Technology

When It Comes To Sensible Drone Policy Africa Leads The Way

It has taken an event of almost biblical proportions to demonstrate just how much we truly rely on the care and services medical practitioners give us. But the pandemic has also shown us how these services worldwide need to adapt to better face another such challenge should, or when, it next arises.

A 2018 UK Royal College of Physicians report concluded on any day, five per cent of the UK’s road traffic was related to the NHS. As many millions of workers sit at home at kitchen tables or in makeshift ‘bedroom offices’, nearly all will have embraced web conferencing technology such as Skype, Zoom and Jabber. This moment in time has allowed us to road test technological innovation at a scale we could have never achieved previously, without needing to use the road.

Droneport in Rwanda — Norman Foster Foundation

As I sit here and write this a quarter of the world is in lockdown. What COVID-19 has shown us all is our dependence on ‘man-in-a-van’ to transport and dispense blood and tissue samples, human transplant organs and potentially life-saving medicines, where quite often speed of delivery is a critical factor, which when we are being asked to remain in isolation can prove to be quite a challenge.

Read also: Rwanda to get world’s first DronePort from Foster + Partners

Which is where the use of drones can come in and is an area of technology medical blue light services should not only grasp, but champion the use of. Using drones will be quicker, safer and use energy from renewable sources. As anyone who has lived in any large city will testify, it can be quicker to walk than drive. But using a drone would be quicker still.

This may sound futuristic, but ironically, it is happening now. In Africa. US start-up Zipline has been delivering medication and blood supplies to remote villages in Rwanda since 2016 and they have just started operations in Ghana. These operations take drones beyond the line of sight. That is an important point to appreciate. 

Europe and the US restrict drone services to line of sight operations. Just as was the case with mobile telephone technology, mobile banking and other things, Africa has leap-frogged over the old technology and is going straight to a new paradigm. We should watch and learn.

While we continue to either insist on line of sight operations, or otherwise clear the airspace of all other flying objects before letting drones fly; in Africa, in mixed airspace, well away from the operators’ line of sight, the sky is being opened up for drone deliveries and other things.

Read also: The rise of Artificial Intelligence in Africa

Recently, in Rwanda, the African Drone Forum organized the Lake Kivu Challenge, which showed drones and manned aircraft can share the sky safely and securely if all the actors and agencies involved agree on the rules of the game.  All around the world, we need to follow this example, get the rules in place and have unmanned vehicles in complex controlled airspace. This is known as unmanned air traffic management (UTM).

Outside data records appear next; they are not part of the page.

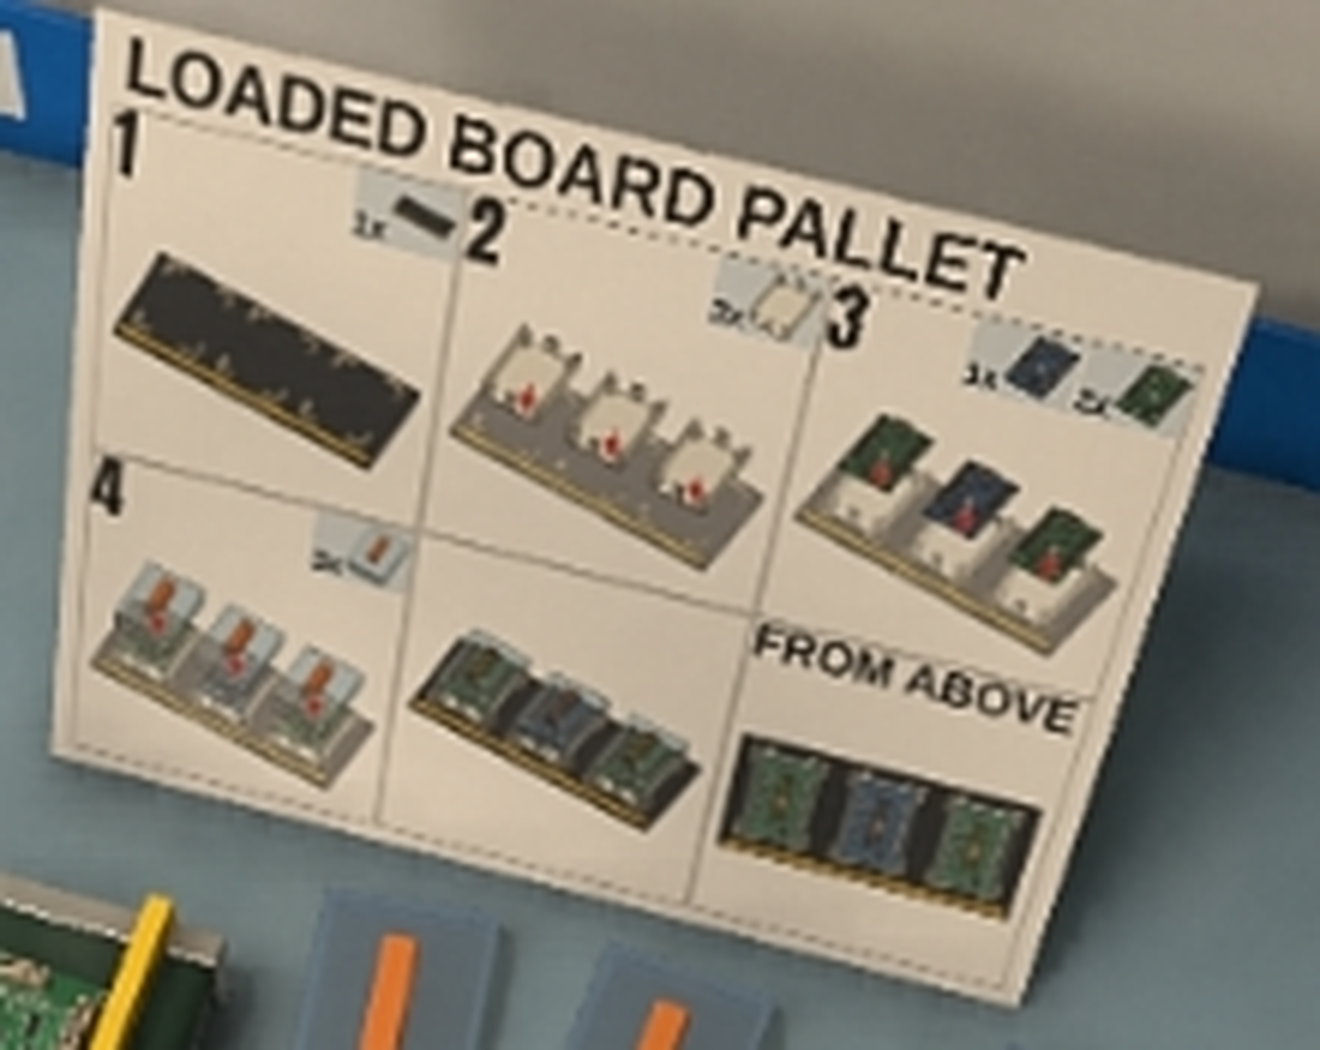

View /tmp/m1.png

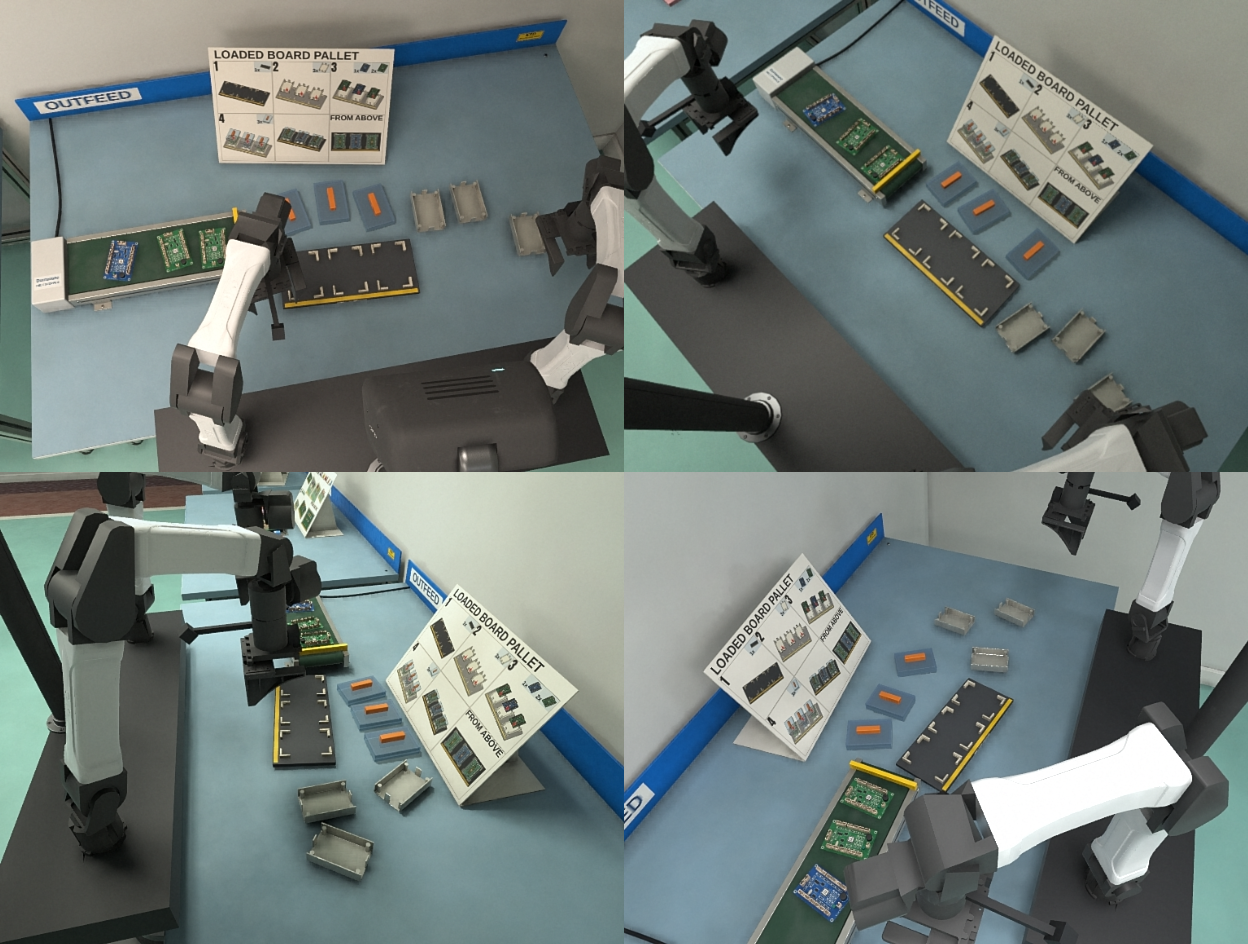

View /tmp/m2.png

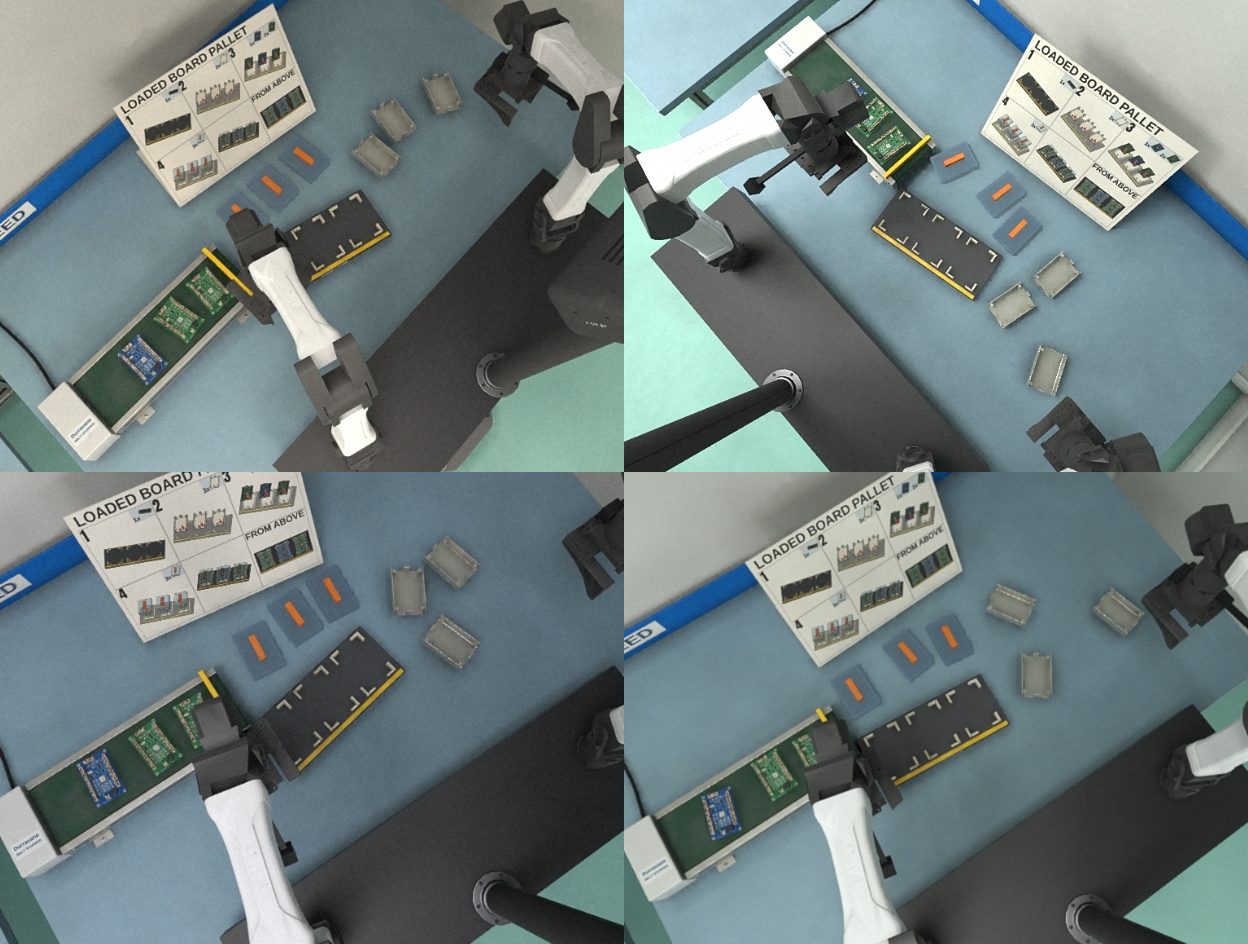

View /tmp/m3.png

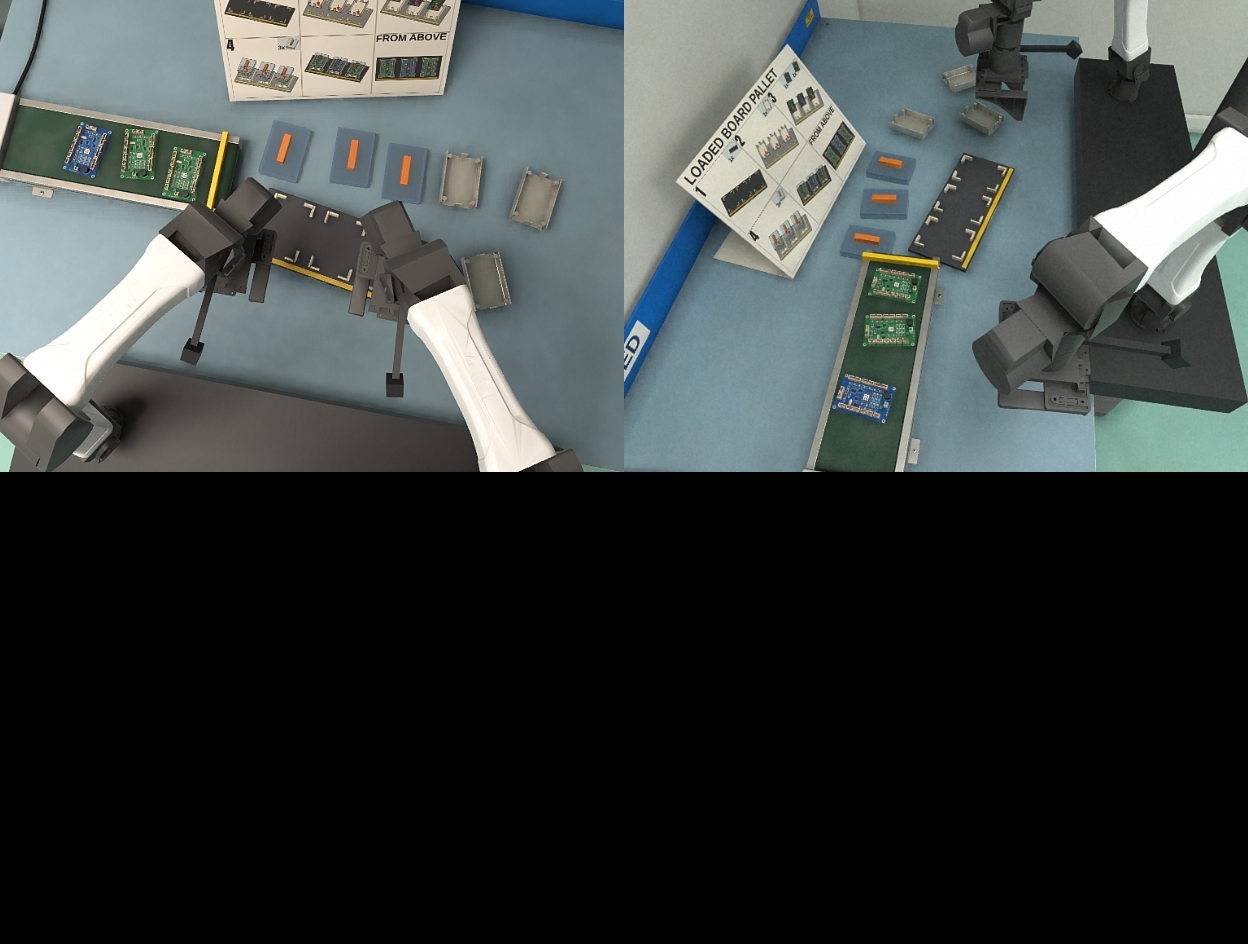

It is all about managing the airspace for manned and unmanned vehicles alike and as far as possible automating the processes. That is a regulatory task. There are no technology impediments. It is possible to do it today. Altitude Angel, a UK start-up, provided the UTM services for the Lake Kivu Challenge. [Full disclosure, Altitude Angel is a client of my firm.]

The iron is hot, so regulators must get their acts together and learn from Africa and make the changes that will allow drones to operate safely to add value and to save lives. Because, hopefully, opportunities like this won’t come around that often…

Our thoughts are with those who are suffering with the effects of coronavirus and the amazing men and women of who are doing all which is humanly possible to treat them. Aviation regulators can do their bit to help too. we mustn’t lose the chance to do something positive from this troubling time.